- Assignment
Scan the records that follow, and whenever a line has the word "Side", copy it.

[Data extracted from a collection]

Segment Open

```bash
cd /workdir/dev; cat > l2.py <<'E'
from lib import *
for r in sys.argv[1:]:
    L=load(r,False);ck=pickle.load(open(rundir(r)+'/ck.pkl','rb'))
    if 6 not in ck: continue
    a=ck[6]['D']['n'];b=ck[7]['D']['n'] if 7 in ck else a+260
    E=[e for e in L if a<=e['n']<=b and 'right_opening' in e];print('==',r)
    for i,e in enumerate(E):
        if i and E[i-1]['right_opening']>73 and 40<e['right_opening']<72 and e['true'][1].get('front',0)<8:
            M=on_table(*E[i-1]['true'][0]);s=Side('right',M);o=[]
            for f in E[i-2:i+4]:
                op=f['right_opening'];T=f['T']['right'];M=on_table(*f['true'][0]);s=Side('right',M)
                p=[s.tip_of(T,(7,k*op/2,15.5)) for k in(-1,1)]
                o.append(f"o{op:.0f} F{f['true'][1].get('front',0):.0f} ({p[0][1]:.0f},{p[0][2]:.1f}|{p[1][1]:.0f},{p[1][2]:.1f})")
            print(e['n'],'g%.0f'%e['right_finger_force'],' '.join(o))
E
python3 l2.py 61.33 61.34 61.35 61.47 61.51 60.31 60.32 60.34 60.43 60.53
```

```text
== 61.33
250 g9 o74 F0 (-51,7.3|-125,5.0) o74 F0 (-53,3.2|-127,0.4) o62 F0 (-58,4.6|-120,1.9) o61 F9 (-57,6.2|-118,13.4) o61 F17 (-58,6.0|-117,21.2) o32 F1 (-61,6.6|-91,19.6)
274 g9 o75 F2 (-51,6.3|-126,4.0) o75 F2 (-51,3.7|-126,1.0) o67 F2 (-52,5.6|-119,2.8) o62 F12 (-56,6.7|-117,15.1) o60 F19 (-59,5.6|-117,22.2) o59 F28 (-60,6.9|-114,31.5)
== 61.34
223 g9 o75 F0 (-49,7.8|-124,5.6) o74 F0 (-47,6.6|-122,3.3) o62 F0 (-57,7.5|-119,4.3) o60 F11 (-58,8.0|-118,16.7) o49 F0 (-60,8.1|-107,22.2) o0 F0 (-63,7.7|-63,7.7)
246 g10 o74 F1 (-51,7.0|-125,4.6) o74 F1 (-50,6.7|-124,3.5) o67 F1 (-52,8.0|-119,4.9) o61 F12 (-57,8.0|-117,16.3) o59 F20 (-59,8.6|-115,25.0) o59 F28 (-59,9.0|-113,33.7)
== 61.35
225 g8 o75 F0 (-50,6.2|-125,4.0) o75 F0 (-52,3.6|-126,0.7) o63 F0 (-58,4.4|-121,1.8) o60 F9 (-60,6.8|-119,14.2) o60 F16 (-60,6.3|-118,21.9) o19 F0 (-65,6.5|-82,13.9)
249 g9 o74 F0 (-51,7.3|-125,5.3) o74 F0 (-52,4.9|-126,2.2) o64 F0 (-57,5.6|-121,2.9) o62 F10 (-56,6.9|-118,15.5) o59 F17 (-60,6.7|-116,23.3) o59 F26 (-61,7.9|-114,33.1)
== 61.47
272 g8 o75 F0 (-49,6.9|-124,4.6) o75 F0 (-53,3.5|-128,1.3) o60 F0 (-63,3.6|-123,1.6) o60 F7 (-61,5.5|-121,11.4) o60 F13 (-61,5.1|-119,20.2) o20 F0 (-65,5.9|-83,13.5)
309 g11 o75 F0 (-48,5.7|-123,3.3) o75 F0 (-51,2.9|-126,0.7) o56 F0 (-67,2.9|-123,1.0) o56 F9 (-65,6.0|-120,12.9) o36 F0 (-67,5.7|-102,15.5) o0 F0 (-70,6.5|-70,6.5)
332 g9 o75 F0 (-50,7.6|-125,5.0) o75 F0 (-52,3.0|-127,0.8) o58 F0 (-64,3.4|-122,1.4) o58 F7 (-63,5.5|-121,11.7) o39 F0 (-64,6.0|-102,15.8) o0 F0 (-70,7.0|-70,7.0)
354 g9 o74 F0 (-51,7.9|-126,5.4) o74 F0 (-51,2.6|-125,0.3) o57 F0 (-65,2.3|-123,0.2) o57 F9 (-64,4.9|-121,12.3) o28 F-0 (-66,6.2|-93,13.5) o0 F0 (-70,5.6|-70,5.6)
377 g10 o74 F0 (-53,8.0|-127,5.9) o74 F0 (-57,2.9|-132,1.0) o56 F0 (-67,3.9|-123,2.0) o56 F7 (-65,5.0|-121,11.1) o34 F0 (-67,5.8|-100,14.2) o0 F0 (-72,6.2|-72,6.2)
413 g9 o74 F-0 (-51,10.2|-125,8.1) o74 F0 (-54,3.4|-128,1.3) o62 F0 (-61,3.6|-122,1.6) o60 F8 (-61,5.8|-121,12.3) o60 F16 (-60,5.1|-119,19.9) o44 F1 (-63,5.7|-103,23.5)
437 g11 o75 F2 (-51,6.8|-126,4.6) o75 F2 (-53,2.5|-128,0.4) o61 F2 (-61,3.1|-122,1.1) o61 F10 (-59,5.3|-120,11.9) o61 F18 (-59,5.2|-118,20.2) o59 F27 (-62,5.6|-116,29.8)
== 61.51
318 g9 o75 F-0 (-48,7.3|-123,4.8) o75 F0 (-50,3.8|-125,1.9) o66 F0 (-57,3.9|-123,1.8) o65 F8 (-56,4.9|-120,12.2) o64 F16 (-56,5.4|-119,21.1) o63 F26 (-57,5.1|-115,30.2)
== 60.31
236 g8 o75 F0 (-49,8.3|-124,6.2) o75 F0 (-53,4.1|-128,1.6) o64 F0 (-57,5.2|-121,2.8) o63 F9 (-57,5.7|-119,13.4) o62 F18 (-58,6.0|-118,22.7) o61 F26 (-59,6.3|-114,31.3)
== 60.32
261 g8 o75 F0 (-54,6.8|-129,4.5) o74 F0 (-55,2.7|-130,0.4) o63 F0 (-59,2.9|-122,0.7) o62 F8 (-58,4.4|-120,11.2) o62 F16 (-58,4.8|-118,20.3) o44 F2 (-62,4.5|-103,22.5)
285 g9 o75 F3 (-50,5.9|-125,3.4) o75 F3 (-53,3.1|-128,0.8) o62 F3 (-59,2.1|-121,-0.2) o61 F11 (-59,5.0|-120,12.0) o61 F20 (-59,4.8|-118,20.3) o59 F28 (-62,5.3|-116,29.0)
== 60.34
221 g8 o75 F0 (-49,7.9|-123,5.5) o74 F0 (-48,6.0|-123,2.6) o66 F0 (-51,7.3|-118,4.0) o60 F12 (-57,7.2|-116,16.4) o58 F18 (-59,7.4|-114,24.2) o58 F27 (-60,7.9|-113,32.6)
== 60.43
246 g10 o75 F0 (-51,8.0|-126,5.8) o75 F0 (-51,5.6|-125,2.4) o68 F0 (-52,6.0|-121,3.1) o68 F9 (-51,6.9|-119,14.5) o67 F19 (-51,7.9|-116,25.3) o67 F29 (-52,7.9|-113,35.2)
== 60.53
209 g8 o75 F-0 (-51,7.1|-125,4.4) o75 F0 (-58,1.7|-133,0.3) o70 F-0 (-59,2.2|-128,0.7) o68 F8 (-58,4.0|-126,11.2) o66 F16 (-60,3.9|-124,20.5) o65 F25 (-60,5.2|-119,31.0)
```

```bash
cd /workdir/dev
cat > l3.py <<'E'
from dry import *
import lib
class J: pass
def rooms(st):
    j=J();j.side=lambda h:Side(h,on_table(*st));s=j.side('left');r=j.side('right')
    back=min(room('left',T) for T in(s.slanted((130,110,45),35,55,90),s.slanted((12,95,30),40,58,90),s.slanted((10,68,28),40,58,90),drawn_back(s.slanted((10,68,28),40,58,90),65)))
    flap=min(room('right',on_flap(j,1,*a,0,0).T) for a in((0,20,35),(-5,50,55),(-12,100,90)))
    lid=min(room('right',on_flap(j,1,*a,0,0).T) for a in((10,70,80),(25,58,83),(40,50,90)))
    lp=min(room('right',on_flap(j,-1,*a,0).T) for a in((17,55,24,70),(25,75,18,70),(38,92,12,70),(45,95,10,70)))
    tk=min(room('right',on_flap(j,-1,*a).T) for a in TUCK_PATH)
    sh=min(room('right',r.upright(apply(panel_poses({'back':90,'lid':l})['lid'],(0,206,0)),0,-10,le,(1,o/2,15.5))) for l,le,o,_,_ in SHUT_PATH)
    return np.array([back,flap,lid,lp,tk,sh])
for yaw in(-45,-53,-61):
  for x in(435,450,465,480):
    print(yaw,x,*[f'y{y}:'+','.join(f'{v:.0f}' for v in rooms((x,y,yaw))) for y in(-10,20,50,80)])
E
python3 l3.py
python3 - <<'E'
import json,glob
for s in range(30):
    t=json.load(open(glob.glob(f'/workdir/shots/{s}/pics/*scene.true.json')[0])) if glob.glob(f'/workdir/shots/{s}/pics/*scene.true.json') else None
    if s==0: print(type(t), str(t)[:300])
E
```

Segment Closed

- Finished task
            M=on_table(*E[i-1]['true'][0]);s=Side('right',M);o=[]
                op=f['right_opening'];T=f['T']['right'];M=on_table(*f['true'][0]);s=Side('right',M)
    j=J();j.side=lambda h:Side(h,on_table(*st));s=j.side('left');r=j.side('right')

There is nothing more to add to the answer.